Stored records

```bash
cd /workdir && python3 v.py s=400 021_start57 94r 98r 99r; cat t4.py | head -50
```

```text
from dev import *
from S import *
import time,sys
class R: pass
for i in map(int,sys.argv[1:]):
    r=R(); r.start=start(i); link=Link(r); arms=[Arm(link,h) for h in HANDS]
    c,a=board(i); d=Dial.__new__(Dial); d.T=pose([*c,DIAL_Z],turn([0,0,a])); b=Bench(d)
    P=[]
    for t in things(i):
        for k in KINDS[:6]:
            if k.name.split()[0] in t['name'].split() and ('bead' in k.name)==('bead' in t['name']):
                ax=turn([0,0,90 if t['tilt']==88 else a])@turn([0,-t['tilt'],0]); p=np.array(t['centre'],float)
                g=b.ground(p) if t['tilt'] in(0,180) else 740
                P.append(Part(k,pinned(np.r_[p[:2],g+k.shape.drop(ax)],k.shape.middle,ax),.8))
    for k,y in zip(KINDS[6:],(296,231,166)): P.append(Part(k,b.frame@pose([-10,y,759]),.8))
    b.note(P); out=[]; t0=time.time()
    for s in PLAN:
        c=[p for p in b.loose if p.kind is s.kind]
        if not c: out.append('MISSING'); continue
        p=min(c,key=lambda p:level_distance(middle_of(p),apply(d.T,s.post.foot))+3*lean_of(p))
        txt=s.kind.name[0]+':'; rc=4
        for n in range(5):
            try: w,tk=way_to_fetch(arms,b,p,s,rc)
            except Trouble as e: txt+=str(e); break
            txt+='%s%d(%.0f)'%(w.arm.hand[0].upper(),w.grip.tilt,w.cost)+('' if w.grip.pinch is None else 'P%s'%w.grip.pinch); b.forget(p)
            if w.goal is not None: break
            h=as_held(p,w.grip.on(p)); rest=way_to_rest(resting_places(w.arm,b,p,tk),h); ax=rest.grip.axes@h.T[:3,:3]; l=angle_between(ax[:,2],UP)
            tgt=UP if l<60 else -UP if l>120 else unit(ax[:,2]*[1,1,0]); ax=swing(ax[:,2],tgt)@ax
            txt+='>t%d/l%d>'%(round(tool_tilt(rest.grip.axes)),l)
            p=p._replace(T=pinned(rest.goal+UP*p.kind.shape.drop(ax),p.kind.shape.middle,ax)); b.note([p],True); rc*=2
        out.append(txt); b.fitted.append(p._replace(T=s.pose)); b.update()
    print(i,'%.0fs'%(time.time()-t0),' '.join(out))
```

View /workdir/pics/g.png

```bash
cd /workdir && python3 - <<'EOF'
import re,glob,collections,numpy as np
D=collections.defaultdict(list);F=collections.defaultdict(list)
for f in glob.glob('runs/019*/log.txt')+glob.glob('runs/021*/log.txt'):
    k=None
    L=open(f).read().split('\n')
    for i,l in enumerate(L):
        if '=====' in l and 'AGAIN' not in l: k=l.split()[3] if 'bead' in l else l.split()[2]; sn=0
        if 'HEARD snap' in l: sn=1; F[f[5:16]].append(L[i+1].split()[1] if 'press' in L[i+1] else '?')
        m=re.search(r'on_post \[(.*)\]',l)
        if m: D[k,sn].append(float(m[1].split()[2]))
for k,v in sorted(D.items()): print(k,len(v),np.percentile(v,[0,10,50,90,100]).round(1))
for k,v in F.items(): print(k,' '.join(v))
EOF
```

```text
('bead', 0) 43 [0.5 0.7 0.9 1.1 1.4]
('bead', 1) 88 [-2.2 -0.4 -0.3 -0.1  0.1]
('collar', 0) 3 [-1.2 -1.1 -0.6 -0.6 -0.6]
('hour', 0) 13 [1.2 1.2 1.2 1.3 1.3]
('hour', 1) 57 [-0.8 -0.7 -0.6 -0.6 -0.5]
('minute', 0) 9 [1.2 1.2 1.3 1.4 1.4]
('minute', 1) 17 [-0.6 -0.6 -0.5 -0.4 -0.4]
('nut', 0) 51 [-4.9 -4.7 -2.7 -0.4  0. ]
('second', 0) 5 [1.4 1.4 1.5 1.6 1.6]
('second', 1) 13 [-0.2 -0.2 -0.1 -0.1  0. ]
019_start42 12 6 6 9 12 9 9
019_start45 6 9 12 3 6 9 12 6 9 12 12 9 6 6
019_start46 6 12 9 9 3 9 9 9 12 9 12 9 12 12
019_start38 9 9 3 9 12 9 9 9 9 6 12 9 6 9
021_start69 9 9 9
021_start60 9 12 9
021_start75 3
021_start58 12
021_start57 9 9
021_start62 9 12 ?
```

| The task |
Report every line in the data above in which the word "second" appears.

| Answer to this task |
('second', 0) 5 [1.4 1.4 1.5 1.6 1.6]
('second', 1) 13 [-0.2 -0.2 -0.1 -0.1  0. ]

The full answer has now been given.